Using RStudio on Amazon SageMaker: Questions from the Community

Thumbnail Amazon Sagemaker logo plus RStudio logo on a purple background

On December 6th, 2021, the RStudio Enterprise Community Meetup hosted an event, Using RStudio on Amazon SageMaker.

In the meetup, James Blair covered:

  1. Setting up RStudio Workbench on SageMaker
  2. A use case for training a model and deploying to SageMaker
  3. Using that model from a Shiny app that was then published to RStudio Connect

The presentation was followed by questions and answers (Q&A) with both the RStudio and Amazon SageMaker teams. The Q&A below includes both questions that were answered during the event and those that we were unable to answer live.

We’ve grouped the questions below into buckets for organizational purposes:

Watch a snippet from the Meetup below:

Full meetup recording on YouTube.

If you have questions about setting this up at your own organization, you can schedule time to talk with the RStudio team on our booking system.

Meetup Q&A:

General RStudio/SageMaker questions

What are the differences between RStudio on SageMaker the R kernel in SageMaker Studio?

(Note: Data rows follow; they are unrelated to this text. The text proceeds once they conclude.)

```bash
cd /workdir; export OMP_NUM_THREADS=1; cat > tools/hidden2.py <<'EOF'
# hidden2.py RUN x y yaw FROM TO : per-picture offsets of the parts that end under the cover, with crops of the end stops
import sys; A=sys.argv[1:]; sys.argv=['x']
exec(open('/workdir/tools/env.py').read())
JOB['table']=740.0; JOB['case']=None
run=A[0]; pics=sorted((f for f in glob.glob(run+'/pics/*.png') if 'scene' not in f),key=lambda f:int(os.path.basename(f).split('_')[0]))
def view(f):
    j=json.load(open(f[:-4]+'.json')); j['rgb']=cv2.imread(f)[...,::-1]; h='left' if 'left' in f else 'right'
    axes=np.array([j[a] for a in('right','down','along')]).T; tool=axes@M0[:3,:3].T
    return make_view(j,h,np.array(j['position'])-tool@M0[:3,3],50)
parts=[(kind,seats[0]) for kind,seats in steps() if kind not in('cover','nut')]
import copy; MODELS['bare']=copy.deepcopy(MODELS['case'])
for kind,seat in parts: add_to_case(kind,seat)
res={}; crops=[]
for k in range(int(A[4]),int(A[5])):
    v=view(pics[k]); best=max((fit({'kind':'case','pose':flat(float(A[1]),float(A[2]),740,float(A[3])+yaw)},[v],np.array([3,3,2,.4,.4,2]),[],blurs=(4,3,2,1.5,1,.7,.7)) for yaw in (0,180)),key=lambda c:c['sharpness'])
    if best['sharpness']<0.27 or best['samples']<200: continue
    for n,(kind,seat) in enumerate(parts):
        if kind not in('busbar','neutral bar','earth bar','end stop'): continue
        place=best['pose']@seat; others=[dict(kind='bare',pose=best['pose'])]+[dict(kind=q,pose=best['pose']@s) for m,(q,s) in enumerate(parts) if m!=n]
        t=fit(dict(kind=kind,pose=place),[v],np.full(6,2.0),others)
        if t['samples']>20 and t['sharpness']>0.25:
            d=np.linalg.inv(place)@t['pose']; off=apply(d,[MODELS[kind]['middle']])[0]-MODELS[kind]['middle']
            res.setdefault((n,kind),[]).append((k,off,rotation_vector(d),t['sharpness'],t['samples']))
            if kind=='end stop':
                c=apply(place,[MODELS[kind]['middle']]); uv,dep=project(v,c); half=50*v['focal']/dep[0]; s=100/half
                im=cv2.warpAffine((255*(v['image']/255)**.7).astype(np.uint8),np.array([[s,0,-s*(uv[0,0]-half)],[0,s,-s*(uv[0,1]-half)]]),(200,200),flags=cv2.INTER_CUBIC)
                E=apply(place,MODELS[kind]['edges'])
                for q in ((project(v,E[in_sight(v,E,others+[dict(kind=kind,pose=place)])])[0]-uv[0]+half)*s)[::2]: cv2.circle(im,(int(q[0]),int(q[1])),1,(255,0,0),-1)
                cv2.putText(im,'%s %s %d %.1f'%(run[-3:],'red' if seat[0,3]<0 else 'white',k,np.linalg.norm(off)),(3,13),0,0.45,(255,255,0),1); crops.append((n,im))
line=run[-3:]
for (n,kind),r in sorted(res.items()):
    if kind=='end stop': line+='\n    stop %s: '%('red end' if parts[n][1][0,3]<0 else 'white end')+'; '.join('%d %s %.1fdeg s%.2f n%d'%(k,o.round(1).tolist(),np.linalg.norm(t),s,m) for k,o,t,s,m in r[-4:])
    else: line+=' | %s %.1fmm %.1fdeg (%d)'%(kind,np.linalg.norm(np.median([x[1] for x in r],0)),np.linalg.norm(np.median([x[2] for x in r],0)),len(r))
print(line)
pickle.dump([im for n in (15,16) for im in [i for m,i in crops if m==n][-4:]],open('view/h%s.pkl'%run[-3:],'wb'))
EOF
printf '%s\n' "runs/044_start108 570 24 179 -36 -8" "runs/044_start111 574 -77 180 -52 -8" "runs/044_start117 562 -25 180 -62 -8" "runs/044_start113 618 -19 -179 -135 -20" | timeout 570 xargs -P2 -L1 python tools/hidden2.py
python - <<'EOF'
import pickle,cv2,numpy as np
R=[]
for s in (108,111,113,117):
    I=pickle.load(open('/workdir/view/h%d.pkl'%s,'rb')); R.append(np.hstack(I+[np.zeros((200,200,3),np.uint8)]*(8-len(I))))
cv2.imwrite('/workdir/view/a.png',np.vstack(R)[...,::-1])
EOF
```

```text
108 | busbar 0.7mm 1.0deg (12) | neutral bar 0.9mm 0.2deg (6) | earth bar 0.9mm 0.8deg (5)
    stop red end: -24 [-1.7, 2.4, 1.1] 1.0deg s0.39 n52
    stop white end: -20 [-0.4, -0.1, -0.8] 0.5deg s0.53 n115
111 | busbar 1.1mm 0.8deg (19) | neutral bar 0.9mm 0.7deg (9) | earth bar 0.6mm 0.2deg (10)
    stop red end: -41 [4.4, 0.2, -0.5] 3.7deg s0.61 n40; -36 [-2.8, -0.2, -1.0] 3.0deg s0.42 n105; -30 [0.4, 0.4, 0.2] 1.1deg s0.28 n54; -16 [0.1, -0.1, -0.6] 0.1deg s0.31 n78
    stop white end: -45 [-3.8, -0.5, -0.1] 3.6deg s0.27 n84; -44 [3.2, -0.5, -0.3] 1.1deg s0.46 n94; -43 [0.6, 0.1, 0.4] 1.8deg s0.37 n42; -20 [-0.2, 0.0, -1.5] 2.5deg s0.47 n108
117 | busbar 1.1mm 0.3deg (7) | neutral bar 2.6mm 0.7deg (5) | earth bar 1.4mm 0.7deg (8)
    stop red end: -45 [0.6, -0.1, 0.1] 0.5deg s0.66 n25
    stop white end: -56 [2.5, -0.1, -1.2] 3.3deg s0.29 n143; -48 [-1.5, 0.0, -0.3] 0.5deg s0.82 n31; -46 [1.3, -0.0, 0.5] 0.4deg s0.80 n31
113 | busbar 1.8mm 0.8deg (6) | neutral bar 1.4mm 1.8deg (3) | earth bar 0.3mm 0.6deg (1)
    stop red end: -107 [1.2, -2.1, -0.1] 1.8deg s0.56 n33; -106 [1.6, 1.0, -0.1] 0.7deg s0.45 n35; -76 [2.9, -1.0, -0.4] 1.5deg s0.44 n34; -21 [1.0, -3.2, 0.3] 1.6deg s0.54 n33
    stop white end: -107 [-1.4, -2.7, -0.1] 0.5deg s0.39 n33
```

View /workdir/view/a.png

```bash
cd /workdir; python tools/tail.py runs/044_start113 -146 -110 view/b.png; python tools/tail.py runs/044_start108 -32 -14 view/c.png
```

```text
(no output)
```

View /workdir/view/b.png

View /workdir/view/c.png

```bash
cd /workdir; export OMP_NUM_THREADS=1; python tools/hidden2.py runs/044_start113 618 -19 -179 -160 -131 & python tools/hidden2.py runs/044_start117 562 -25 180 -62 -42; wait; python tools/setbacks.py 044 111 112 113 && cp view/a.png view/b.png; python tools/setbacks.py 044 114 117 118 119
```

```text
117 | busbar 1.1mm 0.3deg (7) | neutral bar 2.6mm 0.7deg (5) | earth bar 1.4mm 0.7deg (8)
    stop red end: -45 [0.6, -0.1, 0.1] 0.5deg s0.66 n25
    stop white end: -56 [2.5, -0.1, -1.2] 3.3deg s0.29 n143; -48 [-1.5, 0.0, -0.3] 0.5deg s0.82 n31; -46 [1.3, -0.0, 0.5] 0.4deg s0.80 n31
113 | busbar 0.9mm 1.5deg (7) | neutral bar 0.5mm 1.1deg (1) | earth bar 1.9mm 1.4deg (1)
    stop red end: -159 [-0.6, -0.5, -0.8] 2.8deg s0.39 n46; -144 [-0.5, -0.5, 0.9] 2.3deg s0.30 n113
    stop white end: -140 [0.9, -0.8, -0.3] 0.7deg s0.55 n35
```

James Blair: Functionality-wise, there’s not going to be much of a difference in terms of what you can or can’t do or what types of workflows are or aren’t supported. It comes down to just a preference. If you’re comfortable using the R kernel in the native Jupyter style environment, then you can interact with your environment that way.

One of the main motivating factors behind this integration has been that many R users have come to SageMaker and said we’d love to have RStudio because it’s familiar. We feel comfortable and have fewer barriers to entry when we’re using that environment. So, it’s just an environmental preference.

SageMaker-specific questions

Will RStudio be available in the new Amazon SageMaker Studio Lab?

As it stands today, Amazon SageMaker Studio Lab only comes with JupyterLab support, but please let your SageMaker representative know if that would be something that would be valuable to you. We will take into consideration where the service goes in the future.

Can you also send jobs to AWS via the future package from SageMaker?

At this time, there isn’t any tooling that makes it possible to send jobs to AWS via the future package from within SageMaker.

Is interoperability the same with SageMaker Studio as well? If yes, are there any further benefits when it comes to editor selection that we can opt for?

Interoperability between SageMaker Studio and RStudio is achieved through the attached EFS storage. Each user has their own EFS storage that is common and persistent across IDEs. This means that a user may start working on a project using R on RStudio to analyze the data and then switch to SageMaker Studio to use Tensorflow in Python to build their deep learning model. Additionally, interoperability from within RStudio can be accomplished using the reticulate R package to interact with both R and Python.

How does SageMaker help put machine learning (ML) solutions designed with R into production? Is there any specific ML package that SageMaker can deal with (e.g., tidymodels, caret)?

James Blair: When you interact directly with SageMaker, most of the functionality is going to come through that SageMaker Python SDK. Like in the demo, we used reticulate, brought that module in, and then we applied methods and functions from that module to manipulate, train, and deploy a model.

One of the underlying components of that is the fact that the whole process — the model training, tuning, deployment processes — are all actually happening in Python while being managed from R with reticulate. The container that we ran in the demo was running XGBoost and interacting with that via Python.

There is support in SageMaker for being able to define custom containers and images for model, training, and deployment where you could define ways to interact with R processes. To my understanding today, there’s not a lot of native R tooling there yet. However, this is something I’d love to see change and am hopeful will change over time as this partnership continues to grow.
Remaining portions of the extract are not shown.